Sharing with the Wahhabis and the Muslim Brotherhood a hatred of Shias and moderate Sunnis, the Taliban have also adopted the abhorrence of the Wahhabis for the spiritual Sufis, who are especially prominent in Pakistani and Indian Islam. But there are differences among these three varieties of violent Islamism.
Wahhabi volatility, which generated al Qaeda, is based on an essential dissonance in the history of the Arabian fundamentalists. Primarily interested in wealth, and then in control over the global Sunni sect, Wahhabis were always willing to unite with the West against the traditional Muslims they despised. Thus the House of Saud and its religious minions forged alliances with Britain, the United States, and France, first to attack the Persians and undermine the Ottomans, and then to sell their oil. Although Saudi energy revenue has been used to spread Wahhabism, these contradictions and their consequences are deranging for ordinary Wahhabis. The Saudi Wahhabis vacillate between claims to unsurpassable Islamic purity and opportunistic dealings with the alleged "unbelievers," drawing some of their subjects to terrorism in the name of their inflexible inspiration, and their clear rejection of Western ways.

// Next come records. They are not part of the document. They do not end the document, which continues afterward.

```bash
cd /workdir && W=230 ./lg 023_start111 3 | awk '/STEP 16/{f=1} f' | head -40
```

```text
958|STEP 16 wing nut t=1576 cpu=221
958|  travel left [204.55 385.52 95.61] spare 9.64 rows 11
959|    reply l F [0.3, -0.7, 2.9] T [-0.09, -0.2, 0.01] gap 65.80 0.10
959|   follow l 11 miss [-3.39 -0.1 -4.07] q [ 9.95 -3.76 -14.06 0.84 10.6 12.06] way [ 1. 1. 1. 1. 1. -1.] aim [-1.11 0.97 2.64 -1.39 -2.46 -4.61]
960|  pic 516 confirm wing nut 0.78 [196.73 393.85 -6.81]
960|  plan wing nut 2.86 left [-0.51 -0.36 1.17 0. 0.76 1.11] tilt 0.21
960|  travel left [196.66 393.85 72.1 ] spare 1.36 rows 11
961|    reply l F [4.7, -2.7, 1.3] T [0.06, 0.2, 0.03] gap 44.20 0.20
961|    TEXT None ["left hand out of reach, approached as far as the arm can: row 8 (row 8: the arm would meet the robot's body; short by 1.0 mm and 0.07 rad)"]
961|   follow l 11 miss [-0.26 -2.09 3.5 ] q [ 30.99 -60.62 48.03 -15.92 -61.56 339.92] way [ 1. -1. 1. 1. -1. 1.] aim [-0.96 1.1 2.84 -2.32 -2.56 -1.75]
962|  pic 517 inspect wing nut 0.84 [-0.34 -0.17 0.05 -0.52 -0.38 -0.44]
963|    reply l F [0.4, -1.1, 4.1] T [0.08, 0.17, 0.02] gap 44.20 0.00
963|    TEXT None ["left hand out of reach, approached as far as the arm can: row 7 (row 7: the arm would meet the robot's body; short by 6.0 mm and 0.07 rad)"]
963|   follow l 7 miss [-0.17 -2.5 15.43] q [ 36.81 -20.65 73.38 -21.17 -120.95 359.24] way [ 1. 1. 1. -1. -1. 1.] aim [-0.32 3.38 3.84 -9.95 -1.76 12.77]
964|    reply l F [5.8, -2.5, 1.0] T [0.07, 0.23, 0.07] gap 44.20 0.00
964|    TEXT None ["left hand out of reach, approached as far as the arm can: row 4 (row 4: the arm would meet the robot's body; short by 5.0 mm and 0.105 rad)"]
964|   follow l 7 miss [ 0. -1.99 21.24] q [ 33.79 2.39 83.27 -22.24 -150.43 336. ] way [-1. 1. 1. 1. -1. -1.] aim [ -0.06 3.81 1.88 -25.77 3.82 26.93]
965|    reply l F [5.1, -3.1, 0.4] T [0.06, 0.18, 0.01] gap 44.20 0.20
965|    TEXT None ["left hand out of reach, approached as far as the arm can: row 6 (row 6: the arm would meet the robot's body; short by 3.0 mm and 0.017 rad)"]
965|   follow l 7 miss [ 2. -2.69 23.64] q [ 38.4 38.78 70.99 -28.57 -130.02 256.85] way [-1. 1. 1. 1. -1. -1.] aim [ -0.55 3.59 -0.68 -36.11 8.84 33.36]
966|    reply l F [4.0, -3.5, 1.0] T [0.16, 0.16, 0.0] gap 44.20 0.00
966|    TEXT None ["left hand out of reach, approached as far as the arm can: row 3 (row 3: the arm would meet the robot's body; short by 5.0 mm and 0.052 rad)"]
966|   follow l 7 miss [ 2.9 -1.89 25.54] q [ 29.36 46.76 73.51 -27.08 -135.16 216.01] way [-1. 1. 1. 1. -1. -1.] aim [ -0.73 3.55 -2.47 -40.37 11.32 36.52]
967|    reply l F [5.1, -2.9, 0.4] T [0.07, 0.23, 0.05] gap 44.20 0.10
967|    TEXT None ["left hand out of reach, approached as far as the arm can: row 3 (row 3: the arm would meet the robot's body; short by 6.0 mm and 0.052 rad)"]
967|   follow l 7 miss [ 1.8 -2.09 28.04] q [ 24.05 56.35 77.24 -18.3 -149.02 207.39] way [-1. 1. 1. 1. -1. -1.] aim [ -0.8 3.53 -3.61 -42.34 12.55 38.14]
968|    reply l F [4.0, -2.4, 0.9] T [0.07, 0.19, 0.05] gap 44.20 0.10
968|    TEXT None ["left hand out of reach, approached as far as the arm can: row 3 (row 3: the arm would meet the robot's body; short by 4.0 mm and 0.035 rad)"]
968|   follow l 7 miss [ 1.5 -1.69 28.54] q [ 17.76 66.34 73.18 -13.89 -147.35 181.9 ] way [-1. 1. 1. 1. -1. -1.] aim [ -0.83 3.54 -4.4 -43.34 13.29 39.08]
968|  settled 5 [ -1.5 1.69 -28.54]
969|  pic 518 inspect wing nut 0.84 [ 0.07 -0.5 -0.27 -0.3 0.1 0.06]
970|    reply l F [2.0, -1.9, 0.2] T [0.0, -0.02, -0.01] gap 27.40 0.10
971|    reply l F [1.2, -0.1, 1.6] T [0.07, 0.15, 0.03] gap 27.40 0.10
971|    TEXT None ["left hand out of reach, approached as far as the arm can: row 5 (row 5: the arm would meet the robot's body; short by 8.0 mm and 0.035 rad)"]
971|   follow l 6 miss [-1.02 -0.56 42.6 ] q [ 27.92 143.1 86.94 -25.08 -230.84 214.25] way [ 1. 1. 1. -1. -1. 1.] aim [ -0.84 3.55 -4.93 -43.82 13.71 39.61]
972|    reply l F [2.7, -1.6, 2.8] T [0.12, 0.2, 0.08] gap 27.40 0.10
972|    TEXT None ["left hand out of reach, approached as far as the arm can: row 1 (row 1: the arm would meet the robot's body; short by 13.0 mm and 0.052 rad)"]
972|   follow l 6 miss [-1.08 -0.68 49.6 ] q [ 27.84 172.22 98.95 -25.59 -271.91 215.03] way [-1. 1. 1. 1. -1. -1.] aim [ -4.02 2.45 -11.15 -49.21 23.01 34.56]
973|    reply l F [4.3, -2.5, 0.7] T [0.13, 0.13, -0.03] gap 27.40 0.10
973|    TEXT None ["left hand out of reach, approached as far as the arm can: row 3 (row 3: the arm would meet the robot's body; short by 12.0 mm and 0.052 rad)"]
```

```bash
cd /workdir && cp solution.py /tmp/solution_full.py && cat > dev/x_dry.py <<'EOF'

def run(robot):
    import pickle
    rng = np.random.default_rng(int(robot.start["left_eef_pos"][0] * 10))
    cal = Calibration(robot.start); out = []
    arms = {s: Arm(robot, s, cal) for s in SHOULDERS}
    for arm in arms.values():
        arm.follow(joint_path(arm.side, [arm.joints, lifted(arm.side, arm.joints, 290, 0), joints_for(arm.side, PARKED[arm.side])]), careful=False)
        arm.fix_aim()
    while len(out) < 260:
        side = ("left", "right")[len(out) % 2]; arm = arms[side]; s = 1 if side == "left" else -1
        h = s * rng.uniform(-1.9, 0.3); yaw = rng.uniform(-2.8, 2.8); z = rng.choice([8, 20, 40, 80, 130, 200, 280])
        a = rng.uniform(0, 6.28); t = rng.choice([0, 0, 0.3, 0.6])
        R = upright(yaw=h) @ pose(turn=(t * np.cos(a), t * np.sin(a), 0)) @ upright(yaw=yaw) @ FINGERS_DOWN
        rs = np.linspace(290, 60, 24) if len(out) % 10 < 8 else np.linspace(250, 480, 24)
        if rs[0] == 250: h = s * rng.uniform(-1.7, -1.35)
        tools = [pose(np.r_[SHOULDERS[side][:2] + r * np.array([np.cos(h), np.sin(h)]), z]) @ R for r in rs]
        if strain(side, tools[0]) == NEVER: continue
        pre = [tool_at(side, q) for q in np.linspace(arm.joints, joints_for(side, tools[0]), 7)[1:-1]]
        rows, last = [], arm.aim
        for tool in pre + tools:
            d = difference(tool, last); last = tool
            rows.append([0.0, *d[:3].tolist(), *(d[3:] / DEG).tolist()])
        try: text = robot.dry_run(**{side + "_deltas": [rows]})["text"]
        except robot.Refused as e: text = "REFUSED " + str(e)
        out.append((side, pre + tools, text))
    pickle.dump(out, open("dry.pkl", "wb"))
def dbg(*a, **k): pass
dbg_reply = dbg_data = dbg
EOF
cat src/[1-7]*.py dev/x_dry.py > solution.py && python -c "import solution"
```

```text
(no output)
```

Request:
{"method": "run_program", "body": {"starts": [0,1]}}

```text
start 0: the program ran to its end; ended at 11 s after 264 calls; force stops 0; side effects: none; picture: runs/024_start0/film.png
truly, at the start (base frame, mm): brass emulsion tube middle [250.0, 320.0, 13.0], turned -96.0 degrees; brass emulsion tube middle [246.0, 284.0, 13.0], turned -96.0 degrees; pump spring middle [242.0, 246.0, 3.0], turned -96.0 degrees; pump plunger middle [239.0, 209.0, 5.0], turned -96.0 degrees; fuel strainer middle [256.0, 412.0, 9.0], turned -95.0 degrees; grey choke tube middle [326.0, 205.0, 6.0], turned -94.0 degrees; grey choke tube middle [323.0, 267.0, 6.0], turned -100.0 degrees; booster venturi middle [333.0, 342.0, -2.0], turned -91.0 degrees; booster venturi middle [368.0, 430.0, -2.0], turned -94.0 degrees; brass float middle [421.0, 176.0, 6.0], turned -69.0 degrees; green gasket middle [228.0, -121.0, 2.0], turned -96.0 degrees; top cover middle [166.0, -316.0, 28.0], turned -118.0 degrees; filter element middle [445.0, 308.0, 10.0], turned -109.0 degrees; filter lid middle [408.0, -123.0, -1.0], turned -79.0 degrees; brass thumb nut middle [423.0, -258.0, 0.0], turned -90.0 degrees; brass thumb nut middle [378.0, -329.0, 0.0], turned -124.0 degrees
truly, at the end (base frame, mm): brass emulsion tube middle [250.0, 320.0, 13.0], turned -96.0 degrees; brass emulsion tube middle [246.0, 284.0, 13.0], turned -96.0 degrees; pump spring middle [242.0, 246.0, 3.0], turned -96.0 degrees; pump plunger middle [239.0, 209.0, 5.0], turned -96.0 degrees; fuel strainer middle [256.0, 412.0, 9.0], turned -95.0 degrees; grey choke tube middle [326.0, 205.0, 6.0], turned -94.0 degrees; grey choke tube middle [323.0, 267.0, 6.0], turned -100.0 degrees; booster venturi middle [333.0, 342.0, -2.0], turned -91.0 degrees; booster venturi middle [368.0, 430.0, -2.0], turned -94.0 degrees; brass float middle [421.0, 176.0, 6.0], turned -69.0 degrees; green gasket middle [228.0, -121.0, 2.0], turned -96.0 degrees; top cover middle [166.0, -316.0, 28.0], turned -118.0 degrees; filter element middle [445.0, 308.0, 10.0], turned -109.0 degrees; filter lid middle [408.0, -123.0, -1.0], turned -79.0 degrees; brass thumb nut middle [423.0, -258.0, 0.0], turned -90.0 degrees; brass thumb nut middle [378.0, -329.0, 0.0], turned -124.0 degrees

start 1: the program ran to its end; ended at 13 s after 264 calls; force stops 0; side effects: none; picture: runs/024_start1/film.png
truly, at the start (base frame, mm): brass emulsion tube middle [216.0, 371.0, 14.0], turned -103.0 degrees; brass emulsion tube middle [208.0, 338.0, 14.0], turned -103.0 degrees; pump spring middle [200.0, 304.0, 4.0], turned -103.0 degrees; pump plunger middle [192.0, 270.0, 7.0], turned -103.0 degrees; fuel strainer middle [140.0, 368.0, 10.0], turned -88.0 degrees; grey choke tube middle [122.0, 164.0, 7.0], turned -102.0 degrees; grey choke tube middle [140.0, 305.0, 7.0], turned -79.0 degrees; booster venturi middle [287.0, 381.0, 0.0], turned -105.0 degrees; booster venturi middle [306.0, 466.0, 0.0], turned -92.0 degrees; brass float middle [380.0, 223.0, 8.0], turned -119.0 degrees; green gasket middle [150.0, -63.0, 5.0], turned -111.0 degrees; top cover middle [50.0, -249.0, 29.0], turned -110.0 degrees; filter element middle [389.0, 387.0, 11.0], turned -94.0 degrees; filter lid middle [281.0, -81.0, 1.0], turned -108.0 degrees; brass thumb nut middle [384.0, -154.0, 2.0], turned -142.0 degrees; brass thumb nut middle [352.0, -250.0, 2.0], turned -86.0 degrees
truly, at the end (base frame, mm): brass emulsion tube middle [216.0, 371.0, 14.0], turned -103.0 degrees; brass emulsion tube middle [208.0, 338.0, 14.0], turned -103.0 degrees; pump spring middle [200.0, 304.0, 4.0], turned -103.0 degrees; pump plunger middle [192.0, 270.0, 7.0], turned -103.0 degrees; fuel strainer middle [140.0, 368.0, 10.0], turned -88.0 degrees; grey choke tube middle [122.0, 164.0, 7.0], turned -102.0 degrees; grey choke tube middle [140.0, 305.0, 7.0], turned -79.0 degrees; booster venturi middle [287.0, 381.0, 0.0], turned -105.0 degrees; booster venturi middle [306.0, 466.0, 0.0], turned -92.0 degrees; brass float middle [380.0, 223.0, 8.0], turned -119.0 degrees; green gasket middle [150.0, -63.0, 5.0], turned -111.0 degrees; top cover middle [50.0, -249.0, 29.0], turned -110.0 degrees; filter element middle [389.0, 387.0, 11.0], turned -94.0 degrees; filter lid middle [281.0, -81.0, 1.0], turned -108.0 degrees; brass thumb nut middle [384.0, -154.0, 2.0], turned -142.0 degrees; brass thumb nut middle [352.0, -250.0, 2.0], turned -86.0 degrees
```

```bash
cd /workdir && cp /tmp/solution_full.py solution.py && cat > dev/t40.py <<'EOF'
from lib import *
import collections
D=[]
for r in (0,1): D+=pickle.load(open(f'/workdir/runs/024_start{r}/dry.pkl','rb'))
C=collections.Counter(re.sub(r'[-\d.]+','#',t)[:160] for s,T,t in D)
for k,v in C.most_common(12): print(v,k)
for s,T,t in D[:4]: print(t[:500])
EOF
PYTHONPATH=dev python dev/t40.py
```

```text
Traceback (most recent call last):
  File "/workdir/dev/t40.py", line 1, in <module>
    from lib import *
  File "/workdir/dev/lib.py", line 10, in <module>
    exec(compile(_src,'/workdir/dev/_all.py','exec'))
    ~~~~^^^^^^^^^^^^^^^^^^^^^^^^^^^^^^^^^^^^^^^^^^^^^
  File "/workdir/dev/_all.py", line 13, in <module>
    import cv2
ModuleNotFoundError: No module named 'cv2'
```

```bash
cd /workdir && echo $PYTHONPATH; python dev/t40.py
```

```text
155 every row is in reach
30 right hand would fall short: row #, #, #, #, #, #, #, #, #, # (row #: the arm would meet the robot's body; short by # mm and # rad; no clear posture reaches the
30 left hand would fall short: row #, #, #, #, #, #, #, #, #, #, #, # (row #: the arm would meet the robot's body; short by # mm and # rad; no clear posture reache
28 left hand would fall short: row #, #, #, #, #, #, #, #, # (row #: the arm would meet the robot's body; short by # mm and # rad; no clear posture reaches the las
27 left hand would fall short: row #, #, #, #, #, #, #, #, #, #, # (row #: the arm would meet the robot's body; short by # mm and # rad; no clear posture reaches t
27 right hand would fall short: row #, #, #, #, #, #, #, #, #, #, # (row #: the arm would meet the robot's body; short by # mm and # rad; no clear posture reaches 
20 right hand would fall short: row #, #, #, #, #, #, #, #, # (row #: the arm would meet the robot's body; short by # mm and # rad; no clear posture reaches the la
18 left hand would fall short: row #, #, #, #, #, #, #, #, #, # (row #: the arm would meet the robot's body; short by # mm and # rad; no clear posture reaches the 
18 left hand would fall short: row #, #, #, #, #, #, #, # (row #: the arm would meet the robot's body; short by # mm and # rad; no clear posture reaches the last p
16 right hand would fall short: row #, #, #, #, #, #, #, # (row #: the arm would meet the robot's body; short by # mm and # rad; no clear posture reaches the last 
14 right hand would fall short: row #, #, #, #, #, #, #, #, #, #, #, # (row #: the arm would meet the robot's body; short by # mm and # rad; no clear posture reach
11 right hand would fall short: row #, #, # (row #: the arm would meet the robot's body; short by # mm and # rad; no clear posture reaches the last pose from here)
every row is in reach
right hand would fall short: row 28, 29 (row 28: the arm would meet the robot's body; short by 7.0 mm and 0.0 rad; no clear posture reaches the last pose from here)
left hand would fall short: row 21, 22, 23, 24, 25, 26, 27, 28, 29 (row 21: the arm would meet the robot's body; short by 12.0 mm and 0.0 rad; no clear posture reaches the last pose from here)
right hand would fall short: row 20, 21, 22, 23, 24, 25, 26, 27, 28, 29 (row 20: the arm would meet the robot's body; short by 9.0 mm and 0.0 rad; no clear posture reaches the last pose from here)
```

The Muslim Brotherhood, which has lately attracted exaggerated attention as a conspiratorial agency for Islamization of the West, is mainly concerned with political power. Focused on Egypt and Hamas--whose active supporters are thin on the ground and short on resources outside the Arab countries, notwithstanding Iranian backing for Hamas--the Brotherhood has also produced strands claiming renunciation of the bullet and bomb, in favor of the ballot, at least in Egypt. Brotherhood ideologues argue that, given their popularity, they can play by democratic rules in Cairo. Criticism of the government of Hosni Mubarak for its failures in securing political freedoms has hypnotized some Westerners into believing that the pragmatic wing of the Brotherhood may be a valuable partner in opposing murderous disorder in the Muslim world. The flaw in such reasoning is obvious: While the Brotherhood may have adopted different tactics, its goal--a rigid Islamic state--remains unchanged. In this regard the Brotherhood resembles the French and other Western Communists who abandoned revolutionary confrontation for parliamentary politics, but continued to embody the totalitarian values and serve the expansionist aims of the Soviet Union.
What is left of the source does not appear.